First went my hopes of perfecting mankind,Next—faith in them, and then in freedom's selfAnd virtue's self, then my own motives, ends,And aims and loves, and human love went last.I felt this no decay, because new powersRose as old feelings left—wit, mockery,Light-heartedness; for I had oft been sad,Mistrusting my resolves, but now I castHope joyously away; I laughed and said"No more of this!"

It is difficult to believe that Browning is wholly dramatic here; we seem to discover something of that period of Sturm und Drang, when his mood grew restless and aggressive. The homage paid to Shelley, whose higher influence Browning already perceived to be in large measure independent of his creed of revolution, has in it certainly something of the spirit of autobiography. In this enthusiastic admiration for Shelley there is nothing to regret, except the unhappy extravagance of the name "Suntreader," which he invented as a title for the poet of Alastor and Prometheus Unbound.

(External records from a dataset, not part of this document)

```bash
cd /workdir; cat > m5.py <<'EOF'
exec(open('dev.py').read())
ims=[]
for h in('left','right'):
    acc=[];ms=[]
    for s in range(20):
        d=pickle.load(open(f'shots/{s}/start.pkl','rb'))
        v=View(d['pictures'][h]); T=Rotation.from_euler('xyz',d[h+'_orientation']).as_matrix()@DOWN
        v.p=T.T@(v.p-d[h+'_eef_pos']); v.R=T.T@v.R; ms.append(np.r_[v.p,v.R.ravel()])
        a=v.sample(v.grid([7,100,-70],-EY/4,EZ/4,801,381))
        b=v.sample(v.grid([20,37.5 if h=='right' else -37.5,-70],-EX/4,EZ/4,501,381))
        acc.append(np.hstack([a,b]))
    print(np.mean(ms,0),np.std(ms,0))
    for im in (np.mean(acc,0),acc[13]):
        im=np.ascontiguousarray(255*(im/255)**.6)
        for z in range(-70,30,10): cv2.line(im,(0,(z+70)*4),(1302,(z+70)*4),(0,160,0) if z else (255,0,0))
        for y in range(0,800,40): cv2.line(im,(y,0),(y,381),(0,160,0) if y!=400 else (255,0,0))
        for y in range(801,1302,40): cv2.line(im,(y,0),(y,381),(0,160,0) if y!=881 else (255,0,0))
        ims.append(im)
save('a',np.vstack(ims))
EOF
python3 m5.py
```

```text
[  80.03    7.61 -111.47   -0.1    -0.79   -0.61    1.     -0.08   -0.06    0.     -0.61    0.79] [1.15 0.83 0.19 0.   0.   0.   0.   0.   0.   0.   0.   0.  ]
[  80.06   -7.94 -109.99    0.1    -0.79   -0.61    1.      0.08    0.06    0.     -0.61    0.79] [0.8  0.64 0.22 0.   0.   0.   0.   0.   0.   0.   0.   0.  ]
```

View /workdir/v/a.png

The attention of Mr W.J. Fox, a Unitarian minister of note, had been directed to Browning's early unpublished verse by Miss Flower. In the Monthly Repository (April 1833) which he then edited, Mr Fox wrote of Pauline with admiration, and Browning was duly grateful for this earliest public recognition of his genius as a poet. In the Athenaeum Allen Cunningham made an effort to be appreciative and sympathetic. John Stuart Mill desired to be the reviewer of Pauline in Taifs Magazine; there, however, the poem had been already dismissed with one contemptuous phrase. It found few readers, but the admiration of one of these, who discovered Pauline many years later, was a sufficient compensation for the general indifference or neglect. "When Mr Browning was living in Florence, he received a letter from a young painter whose name was quite unknown to him, asking him whether he were the author of a poem called Pauline, which was somewhat in his manner, and which the writer had so greatly admired that he had transcribed the whole of it in the British Museum reading-room. The letter was signed D.G. Rossetti, and thus began Mr Browning's acquaintance with this eminent man."14

Chapter II

Paracelsus and Sordello

There is little of incident in Browning's life to be recorded for the period between the publication of Pauline and the publication of Paracelsus. During the winter of 1833-1834 he spent three months in Russia, "nominally," says Mrs Orr, "in the character of secretary" to the Russian consul-general, Mr Benckhausen. Memories of the endless pine-forests through which he was driven on the way to St Petersburg may have contributed long afterwards to descriptive passages of Ivan Ivanovitch.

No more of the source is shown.